A healthy 10-year-old boy was referred to the Tygerberg Oral Health Centre for evaluation and treatment of a dental abscess. On clinical examination, swelling of the upper lip was noted. Intra-oral examination revealed a fractured crown on upper right central incisor, tooth number 11 (Figure 1) with pulpal exposure. A gingival swelling was present in the apical region and slight mobility of the tooth was observed. Radiographically, a periapical radiolucency was associated with the 11, which was also seen to have an open apex (Figure 2).

 

 

 

 

According to the American Association of Endodontists (AAE) recommendations 16 for the endodontic management of the permanent immature tooth with an open apex, the patient should fulfil the following criteria:

Tooth with necrotic pulp and an immature apex.

Pulp space not needed for post/core, final restoration.

Compliant patient/parent.

Patients not allergic to medicaments and antibiotics necessary to complete procedure (ASA 1 or 2).

The presenting patient fulfilled the AAE requirements for the management of the traumatised 11.

Informed consent

Informed consent from the parent was obtained for the following:

Two or more appointments may be required for this treatment.

Use of antimicrobials.

Possible adverse effects: staining of crown/root and lack of response to treatment, pain/infection.

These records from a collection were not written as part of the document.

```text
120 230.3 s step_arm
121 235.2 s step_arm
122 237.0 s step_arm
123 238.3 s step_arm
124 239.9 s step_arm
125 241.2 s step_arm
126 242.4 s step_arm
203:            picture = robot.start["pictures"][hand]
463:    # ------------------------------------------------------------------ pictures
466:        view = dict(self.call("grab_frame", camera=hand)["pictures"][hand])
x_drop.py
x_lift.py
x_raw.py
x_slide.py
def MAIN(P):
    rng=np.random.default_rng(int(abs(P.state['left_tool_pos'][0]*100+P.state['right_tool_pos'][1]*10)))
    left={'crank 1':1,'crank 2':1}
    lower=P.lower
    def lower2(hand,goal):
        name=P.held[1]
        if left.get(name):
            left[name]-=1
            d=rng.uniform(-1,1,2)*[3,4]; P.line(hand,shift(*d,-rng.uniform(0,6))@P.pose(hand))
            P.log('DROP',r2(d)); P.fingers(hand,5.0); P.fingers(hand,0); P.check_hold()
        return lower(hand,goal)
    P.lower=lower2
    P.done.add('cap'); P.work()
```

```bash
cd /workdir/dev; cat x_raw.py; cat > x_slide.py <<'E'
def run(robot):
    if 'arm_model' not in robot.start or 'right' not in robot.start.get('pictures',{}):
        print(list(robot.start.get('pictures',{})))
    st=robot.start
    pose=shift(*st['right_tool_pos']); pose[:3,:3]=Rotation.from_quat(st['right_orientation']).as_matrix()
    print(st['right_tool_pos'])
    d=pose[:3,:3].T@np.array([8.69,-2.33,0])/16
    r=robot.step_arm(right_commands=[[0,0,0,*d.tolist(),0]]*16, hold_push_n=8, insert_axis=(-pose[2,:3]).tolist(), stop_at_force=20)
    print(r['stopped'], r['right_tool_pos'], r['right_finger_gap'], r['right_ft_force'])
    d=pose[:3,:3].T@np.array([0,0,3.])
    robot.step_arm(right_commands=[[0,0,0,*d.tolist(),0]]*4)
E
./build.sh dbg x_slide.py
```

Alternatives treatment options such as apexification, no treatment or extraction were presented.

First appointment

Local anaesthesia, dental dam isolation and access into the pulp chamber were obtained. The canal space was cleaned using 20ml 1.5% NaOCl applied through a side-vented needle that minimized the possibility of extrusion of irrigants into the periapical area. The irrigating needle was positioned about 1 mm from root end, to reduce cy-totoxicity to cells in the apical tissues. The canal was then irrigated with saline and dried with paper points. Triple antibiotic paste, combining ciprofloxacin, metronidazole and minocycline with saline to a final concentration of 1.0 mg/ml, as described by Sato et al.17was placed into the canal system using a syringe. Since there is a possibility of staining with triple antibiotic, the paste was kept below the CEJ. The remaining space was restored with an initial layer of calcium hydroxide and sealed with 3-4mm of glass-ionomer temporary restoration material (Vitremer, 3M ESPE). The patient was dismissed for two weeks.

Second appointment

The patient was assessed for signs/symptoms of persistent infection. The swelling on the gingiva was completely resolved and patient was free of any discomfort. Anaesthesia using 3% mepivacaine without vasoconstrictor was obtained and the tooth was isolated with a dental dam. The canal space was gently irrigated with 20ml of 17% EDTA and dried with paper points. Bleeding was created into canal system by over-instrumenting and rotating a pre-curved K-file at 2mm past the apical foramen with the goal of having the entire canal filled with blood to the level of the cemento-enamel junction. Bleeding was stopped at a coronal level that allowed for about a 3-4mm space. Mineral trioxide aggregate (MTA; Dentsply Tulsa Dental, Tulsa, USA) was carefully placed over the blood clot followed by glass ionomer restorative material (Vitremer, 3M ESPE).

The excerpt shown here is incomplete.